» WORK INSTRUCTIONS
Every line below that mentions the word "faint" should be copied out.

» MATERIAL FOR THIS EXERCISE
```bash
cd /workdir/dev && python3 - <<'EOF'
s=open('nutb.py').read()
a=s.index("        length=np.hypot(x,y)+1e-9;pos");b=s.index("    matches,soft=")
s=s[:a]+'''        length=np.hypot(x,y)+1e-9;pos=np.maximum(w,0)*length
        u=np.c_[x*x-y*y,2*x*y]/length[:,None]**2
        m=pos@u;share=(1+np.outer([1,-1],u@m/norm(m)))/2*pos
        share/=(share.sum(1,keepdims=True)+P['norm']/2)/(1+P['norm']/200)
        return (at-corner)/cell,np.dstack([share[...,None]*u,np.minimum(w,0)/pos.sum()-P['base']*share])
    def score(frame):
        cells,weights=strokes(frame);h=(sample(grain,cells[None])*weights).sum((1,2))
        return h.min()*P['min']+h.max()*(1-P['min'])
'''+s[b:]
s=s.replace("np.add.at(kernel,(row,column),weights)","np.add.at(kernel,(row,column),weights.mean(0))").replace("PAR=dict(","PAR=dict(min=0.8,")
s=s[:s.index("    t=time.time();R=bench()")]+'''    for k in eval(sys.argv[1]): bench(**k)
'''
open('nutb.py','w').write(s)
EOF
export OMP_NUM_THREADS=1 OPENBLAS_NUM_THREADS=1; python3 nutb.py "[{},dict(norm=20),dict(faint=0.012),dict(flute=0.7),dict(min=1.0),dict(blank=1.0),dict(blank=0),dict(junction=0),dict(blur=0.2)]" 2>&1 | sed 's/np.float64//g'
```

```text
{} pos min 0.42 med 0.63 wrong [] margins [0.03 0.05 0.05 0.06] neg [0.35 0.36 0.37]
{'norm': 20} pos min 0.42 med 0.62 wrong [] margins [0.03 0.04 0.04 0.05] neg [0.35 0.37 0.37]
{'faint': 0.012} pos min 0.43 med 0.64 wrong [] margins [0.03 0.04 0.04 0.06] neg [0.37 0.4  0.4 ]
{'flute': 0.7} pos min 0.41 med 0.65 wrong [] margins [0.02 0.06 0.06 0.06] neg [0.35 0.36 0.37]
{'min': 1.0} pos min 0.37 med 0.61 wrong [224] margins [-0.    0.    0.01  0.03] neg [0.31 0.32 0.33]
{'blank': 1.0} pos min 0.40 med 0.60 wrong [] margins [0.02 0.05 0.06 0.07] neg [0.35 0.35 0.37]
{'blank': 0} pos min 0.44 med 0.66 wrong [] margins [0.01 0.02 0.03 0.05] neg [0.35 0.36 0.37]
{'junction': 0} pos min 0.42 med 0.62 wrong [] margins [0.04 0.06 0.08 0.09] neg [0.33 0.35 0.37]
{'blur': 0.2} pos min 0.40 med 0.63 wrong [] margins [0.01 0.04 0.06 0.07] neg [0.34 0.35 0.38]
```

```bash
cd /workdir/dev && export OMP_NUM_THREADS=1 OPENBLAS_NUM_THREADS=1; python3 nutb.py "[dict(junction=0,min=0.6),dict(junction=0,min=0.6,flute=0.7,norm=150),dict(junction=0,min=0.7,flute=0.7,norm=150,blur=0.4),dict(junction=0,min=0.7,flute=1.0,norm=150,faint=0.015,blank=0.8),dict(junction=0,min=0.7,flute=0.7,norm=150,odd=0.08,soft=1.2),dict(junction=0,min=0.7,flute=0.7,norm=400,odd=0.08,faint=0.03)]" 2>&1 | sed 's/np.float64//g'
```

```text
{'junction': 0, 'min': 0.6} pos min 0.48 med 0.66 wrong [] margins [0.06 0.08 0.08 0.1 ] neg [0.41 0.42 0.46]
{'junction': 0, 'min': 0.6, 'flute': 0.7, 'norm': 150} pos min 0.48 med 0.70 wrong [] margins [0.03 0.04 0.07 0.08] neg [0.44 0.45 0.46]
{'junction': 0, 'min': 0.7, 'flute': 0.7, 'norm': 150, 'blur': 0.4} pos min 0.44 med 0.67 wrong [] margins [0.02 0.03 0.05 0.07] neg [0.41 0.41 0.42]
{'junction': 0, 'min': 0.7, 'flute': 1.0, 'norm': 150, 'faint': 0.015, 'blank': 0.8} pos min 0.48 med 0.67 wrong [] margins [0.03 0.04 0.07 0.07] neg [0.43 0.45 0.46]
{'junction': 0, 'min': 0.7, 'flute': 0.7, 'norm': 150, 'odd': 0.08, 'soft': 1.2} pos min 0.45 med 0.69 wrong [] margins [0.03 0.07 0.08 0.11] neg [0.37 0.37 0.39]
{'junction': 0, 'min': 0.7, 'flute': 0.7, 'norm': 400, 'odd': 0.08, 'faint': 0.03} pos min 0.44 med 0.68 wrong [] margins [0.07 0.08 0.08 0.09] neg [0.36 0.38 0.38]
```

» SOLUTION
export OMP_NUM_THREADS=1 OPENBLAS_NUM_THREADS=1; python3 nutb.py "[{},dict(norm=20),dict(faint=0.012),dict(flute=0.7),dict(min=1.0),dict(blank=1.0),dict(blank=0),dict(junction=0),dict(blur=0.2)]" 2>&1 | sed 's/np.float64//g'
{'faint': 0.012} pos min 0.43 med 0.64 wrong [] margins [0.03 0.04 0.04 0.06] neg [0.37 0.4  0.4 ]
cd /workdir/dev && export OMP_NUM_THREADS=1 OPENBLAS_NUM_THREADS=1; python3 nutb.py "[dict(junction=0,min=0.6),dict(junction=0,min=0.6,flute=0.7,norm=150),dict(junction=0,min=0.7,flute=0.7,norm=150,blur=0.4),dict(junction=0,min=0.7,flute=1.0,norm=150,faint=0.015,blank=0.8),dict(junction=0,min=0.7,flute=0.7,norm=150,odd=0.08,soft=1.2),dict(junction=0,min=0.7,flute=0.7,norm=400,odd=0.08,faint=0.03)]" 2>&1 | sed 's/np.float64//g'
{'junction': 0, 'min': 0.7, 'flute': 1.0, 'norm': 150, 'faint': 0.015, 'blank': 0.8} pos min 0.48 med 0.67 wrong [] margins [0.03 0.04 0.07 0.07] neg [0.43 0.45 0.46]
{'junction': 0, 'min': 0.7, 'flute': 0.7, 'norm': 400, 'odd': 0.08, 'faint': 0.03} pos min 0.44 med 0.68 wrong [] margins [0.07 0.08 0.08 0.09] neg [0.36 0.38 0.38]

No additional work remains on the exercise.